The Trustees also considered Putnam Management’s continued efforts to support fund performance through initiatives including structuring compensation for portfolio managers and research analysts to enhance accountability for fund performance, emphasizing accountability in the portfolio management process, and affirming its commitment to a fundamental-driven approach to investing. The Trustees noted further that Putnam Management continued to strengthen its fundamental research capabilities by adding new investment personnel.

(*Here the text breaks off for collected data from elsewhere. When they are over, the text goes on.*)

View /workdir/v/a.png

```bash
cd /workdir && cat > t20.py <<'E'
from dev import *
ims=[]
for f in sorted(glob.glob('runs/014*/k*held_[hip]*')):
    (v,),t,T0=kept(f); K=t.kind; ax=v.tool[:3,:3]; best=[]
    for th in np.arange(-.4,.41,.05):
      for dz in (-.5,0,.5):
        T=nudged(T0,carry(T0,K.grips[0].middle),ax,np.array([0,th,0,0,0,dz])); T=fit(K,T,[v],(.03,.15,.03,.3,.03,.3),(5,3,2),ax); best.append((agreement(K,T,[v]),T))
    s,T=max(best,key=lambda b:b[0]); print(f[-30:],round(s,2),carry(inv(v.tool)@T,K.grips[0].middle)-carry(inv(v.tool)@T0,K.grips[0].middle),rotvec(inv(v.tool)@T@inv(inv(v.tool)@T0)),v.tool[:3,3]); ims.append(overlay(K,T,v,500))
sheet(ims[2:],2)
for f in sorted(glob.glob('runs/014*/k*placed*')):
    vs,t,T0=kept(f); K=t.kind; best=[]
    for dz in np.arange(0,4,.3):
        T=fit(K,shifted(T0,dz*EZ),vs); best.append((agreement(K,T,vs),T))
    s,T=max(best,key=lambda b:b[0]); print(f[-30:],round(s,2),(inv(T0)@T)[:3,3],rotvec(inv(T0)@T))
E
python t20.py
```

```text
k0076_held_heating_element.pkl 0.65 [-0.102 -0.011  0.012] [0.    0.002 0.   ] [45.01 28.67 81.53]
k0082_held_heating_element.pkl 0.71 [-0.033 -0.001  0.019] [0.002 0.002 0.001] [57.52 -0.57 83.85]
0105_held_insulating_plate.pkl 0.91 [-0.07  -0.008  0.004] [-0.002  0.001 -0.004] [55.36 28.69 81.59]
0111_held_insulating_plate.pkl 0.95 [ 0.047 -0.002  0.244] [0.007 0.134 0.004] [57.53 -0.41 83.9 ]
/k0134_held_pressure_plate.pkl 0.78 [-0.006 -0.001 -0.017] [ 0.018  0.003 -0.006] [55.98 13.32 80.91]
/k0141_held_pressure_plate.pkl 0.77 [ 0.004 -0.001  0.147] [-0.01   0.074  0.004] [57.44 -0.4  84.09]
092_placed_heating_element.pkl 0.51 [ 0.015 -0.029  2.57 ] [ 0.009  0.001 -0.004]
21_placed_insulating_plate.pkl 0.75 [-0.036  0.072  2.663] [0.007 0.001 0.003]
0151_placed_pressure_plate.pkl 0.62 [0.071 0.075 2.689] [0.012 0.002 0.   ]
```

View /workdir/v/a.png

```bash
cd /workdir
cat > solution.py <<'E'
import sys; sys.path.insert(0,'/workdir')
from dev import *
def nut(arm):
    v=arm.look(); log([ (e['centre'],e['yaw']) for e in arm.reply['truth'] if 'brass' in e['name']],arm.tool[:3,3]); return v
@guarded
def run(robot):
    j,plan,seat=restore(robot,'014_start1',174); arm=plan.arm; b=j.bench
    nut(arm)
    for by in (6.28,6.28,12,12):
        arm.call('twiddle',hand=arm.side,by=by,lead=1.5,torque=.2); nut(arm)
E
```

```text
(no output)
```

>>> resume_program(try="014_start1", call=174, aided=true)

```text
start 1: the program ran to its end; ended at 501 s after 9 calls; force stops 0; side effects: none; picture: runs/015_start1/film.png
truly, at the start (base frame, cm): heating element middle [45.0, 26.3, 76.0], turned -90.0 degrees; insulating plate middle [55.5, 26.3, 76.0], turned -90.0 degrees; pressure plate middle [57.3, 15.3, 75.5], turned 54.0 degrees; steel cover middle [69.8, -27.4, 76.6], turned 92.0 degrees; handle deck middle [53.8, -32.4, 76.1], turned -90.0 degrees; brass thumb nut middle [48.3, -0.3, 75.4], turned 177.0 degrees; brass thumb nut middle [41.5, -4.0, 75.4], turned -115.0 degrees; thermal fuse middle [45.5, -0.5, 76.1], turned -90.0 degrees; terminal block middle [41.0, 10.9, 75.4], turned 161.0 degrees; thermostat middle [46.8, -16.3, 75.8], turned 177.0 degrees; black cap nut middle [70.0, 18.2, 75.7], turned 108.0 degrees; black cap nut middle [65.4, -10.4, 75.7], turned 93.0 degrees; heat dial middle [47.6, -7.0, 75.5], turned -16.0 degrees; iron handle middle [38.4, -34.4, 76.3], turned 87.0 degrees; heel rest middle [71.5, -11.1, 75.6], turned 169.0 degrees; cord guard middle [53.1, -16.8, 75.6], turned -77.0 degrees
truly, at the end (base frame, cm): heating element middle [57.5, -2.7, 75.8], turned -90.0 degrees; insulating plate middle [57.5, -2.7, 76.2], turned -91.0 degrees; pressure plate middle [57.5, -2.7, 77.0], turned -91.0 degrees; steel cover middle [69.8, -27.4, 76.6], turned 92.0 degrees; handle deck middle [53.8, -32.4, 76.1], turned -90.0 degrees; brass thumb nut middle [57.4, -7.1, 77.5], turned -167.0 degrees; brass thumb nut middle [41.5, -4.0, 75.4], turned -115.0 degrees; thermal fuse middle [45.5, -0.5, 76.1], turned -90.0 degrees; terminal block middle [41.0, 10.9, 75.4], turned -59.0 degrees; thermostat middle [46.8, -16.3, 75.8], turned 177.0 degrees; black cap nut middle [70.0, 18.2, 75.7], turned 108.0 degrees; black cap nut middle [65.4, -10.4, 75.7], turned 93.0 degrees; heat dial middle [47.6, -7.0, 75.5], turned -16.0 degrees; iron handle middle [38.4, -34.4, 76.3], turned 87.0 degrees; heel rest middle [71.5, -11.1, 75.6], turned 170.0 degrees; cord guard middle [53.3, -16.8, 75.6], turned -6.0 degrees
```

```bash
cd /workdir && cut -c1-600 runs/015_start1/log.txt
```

Brokerage and soft-dollar allocations; investor servicing

The Trustees considered various potential benefits that Putnam Management may receive in connection with the services it provides under the management contract with your fund. These include benefits related to brokerage allocation and the use of soft dollars, whereby a portion of the commissions paid by a fund for brokerage may be used to acquire research services that are expected to be useful to Putnam Management in managing the assets of the fund and of other clients. Subject to policies established by the Trustees, soft dollars generated by these means are used primarily to acquire brokerage and research services that enhance Putnam Management’s investment capabilities and supplement Putnam Management’s internal research efforts. However, the Trustees noted that a portion of available soft dollars continues to be used to pay fund expenses. The Trustees indicated their continued intent to monitor regulatory and industry developments in this area with the assistance of their Brokerage Committee and also indicated their continued intent to monitor the allocation of the Putnam funds’ brokerage in order to ensure that the principle of seeking best price and execution remains paramount in the portfolio trading process.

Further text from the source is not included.